4. On the basis of the said complaint (Exhibit-1), Manu PS case No. 28 of 2014 under Sections 326-A/34 of the IPC was registered and was taken up for investigation. On completion of the investigation, the police filed the final report against the appellant and his wife, namely, Smt. Satya Rani Majumder. Since the offence punishable under Section 326-A of the IPC is exclusively triable by the Sessions Judge, the police papers were committed to the court of Sessions Judge, Unakoti Judicial District, Kailasahar. After taking cognizance, the Sessions Judge framed the charge against both the accused-persons under Section 326-A read with section 34 of the IPC. The accused Page 3 of 11 persons including the appellant denied the charge and claimed to be tried in accordance with law.
5. To substantiate the charge, as many as 8(eight) witnesses were adduced by the prosecution including the victim- complainant (PW-1) and Dr. Ajit Debbarma (PW-8) who treated the victim.

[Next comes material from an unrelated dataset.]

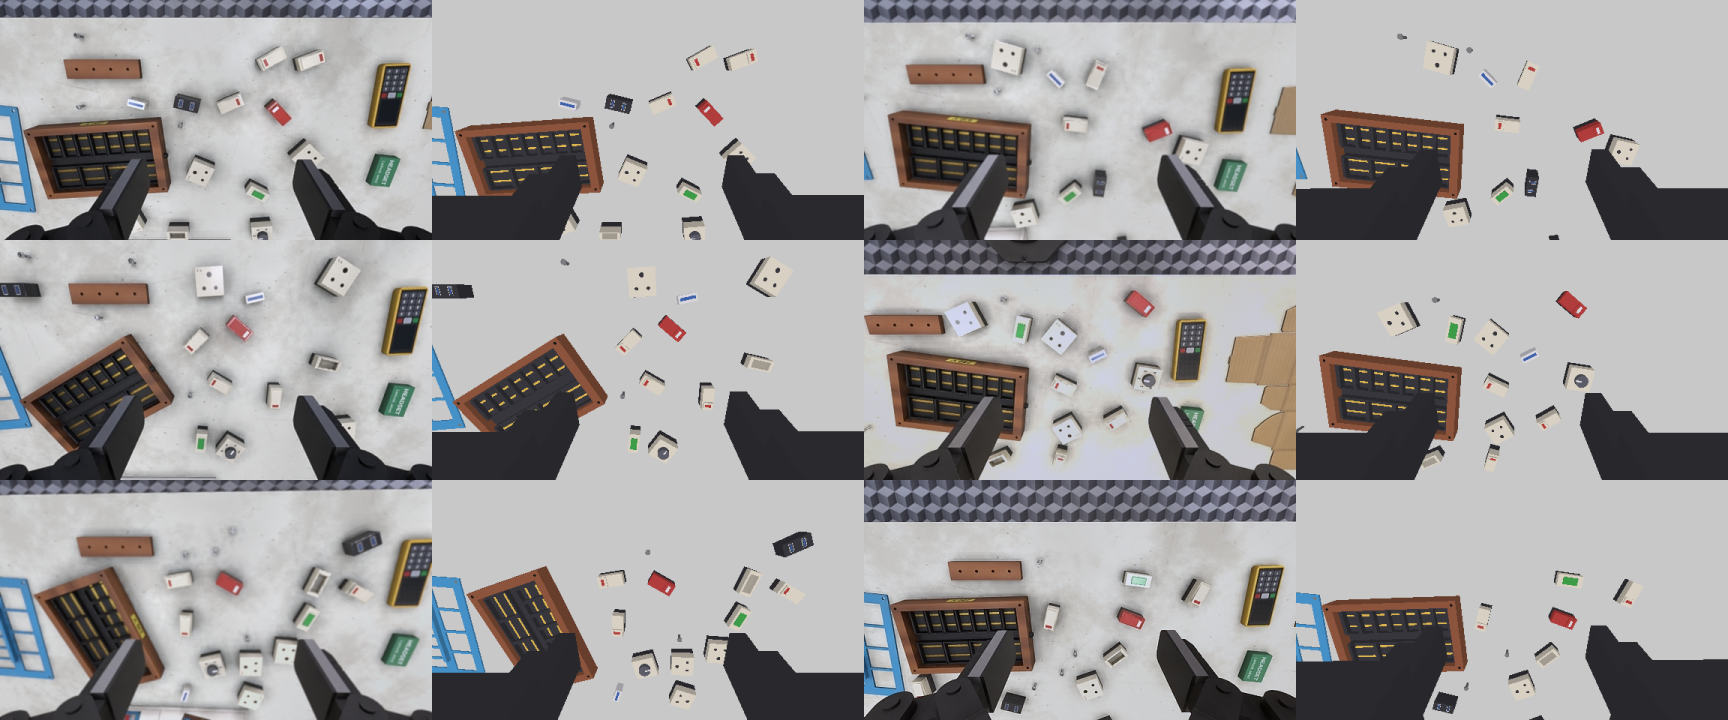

That apart, the prosecution has introduced as many as 5(five) documentary evidence including the injury report of the victim and one Indramohan Namasudra (Exhibits 4 and 5 respectively). After the prosecution evidence was recorded, the appellant and the other co-accused, as stated, were examined under Section 313 Cr.P.C. for having their response on the incriminating materials those surfaced in the evidence.
6. Having appreciated the evidences, the Sessions Judge, Unakoti Judicial District, Kailasahar, returned the said finding of conviction. Consequently he passed the order of sentence i.e. to suffer rigorous imprisonment for 10(ten) years and to pay fine of Rs. 25,000/- with default stipulation. In this appeal those judgment and order are under challenge.
7. Mr. P. Majumder, learned Legal Aid counsel has submitted that the prosecution has utterly failed to prove the substance that was thrown on the victim and one Indramohan Namasudra, to be acid or precisely, the formic acid, as alleged. The evidence referred, relating to the injury concerned, shows that the injury is simple in nature. Moreover, the injury report of the victim does not at all tally with the description of the injuries he has narrated in his complaint. Strange enough, for ten days no complaint was Page 4 of 11 filed but, after ten days suddenly, the complaint was filed and reason given for such delay was that for pursuing the treatment the complaint could not be filed within the immediate time of occurrence. But, in the trial, the explanation was quite different and a different story was introduced by the victim (PW-1). Thus, Mr. Majumder, has urged this court to interfere with the judgment of conviction and the consequential order of sentence.
8. From the other side, Mr. Ratan Datta, learned Public Prosecutor has submitted that the Medical Officer (PW-8) who treated the victim in his report has categorically observed that the substance that was thrown to the victim was the formic acid and the injuries were grievous in nature. Therefore, there cannot be any amount of confusion that the substance that was thrown was formic acid, and as the appellant had thrown the acid on PW- 1 and one Indramohan Namasudra (PW-2) no interference from this court is called for. Acid attack is one of the heinous crime and, as such, no leniency be shown.
9. Since, learned counsel for the appellant has emphasized only on the nature of substance thrown, this court is not called upon to go for the other objections but, having appreciated the evidence, as led by the prosecution, this court finds that the involvement of the appellant has been established by the prosecution beyond reasonable doubt inasmuch as PW-1 saw the appellant and his wife from a close quarters when he was crossing them and he has made the statement in the trial that when he came nearer to the accused-persons, the appellant Page 5 of 11 suddenly had thrown the acid from the mug on his chest, face and shoulder and also on his hands. The acid was also sprinkled to the body of Indramohan Namasudra. Initially, they could not feel the acid which was thrown upon them but, after 5 minutes, they got the burning sensation, then they started crying out and jumped on to the mud. Many people including his wife tried to wash off face and body by water. Thereafter, they were shifted to the hospital at 82 Miles. Lateron, the police arrested the accused persons but, in the cross-examination, PW-1 however did not state by which light he could identify the appellant in that hour which was naturally dark and he has uncandidly stated that he could not remember whether the contents of the FIR was read over to him or not but, he has explained that the acid was thrown on him from a close quarters.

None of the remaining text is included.